С одного конца оно заросло черноватой кугой, осокой, кувшинками; с другого — было чистым и глубоким. На левом берегу его, в сосновом звонком лесу, во множестве водились тетеревиные выводки, посвистывали рябчики, и иногда можно было слышать громоподобный взлет глухаря. На правом — в потной низине — была такая масса дупелей и бекасов, что мне в первый раз жарко стало и подумалось радостно, что именно я и есть тот первооткрыватель, который рано или поздно должен был прийти сюда и завладеть всем здешним богатством. Всегда радостно сознавать, что ты первый в чем-то, что до тебя никто еще этого не знал и не видел.
И я решил пожить здесь. Сделал себе шалаш и, обходя каждый день свои владения, открывал все новые и новые чудеса. Так я открыл ручей. Сначала я услышал мелодичное позванивание и бульканье, похожее на тетеревиное и выходящее как бы из-под земли, долго продирался навстречу этим звукам в пахучей смородине и малине, наконец, выбрался к совсем крошечному ручью и остановился, стирая с лица паутину. Здесь было сумрачно, прохладно, пахло прелью, по берегам буйно росли кусты шиповника, а вода в родничке была такой чистой, что когда я близко наклонился к ней, чтобы напиться, вода вдруг исчезла и я со всей явственностью увидел дно ручья и все песчинки, и кусочки обомшелого дерева, и еще какие-то таинственные нити...
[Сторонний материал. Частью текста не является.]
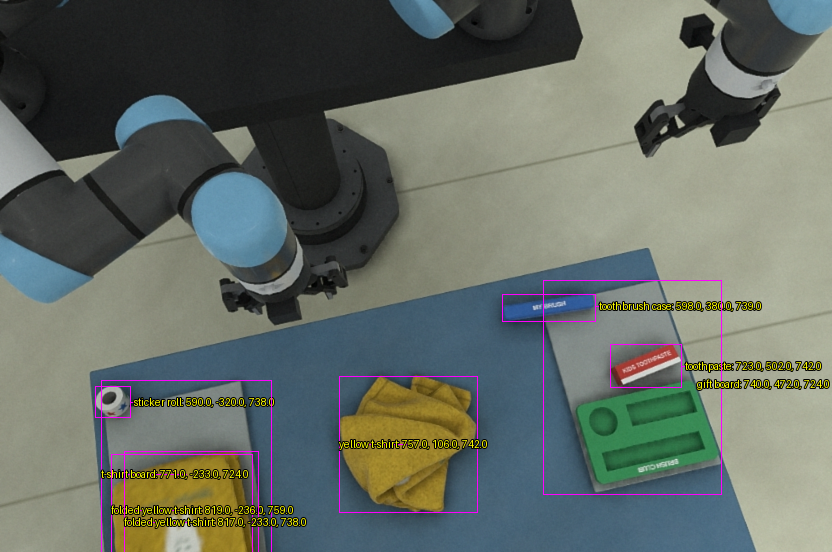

Я люблю время заката — время, когда природа, утомленная жарким днем, отдается во власть ночи, когда вокруг все готовится ко сну и говорит людям: смотрите, как прекрасно на земле! Прекрасна и ночь, когда земля, натруженная за день, отдыхает, когда далеко слышен самый малейший звук, когда все таинственно и непонятно, вызывает смутные образы и воспоминания, когда далеко за горизонтом слабо мерцают зарницы, а деревья и кусты, настороженно притихшие, похожи на неведомых зверей. Но больше всего я люблю восход солнца в лесу!
Еще рано, еще очень рано, и лес, освещенный дремотным светом, спит. С влажных листьев берез беззвучно капает роса, под тяжестью этой росы покорно полегла трава, а там, в густоте, совсем еще темно, глухо, сильно пахнет хвоей, грибами и сырой землей. Но вот все вокруг понемногу совсем незаметно светлеет, будто где-то опрокинули большую чашу со светом и он, разливаясь по земле, наполняет все собой и, пораженная этим, испуганно исчезает тьма. Тогда очень радостно становится всему живому: и человеку, и зверю, и птице, и дереву...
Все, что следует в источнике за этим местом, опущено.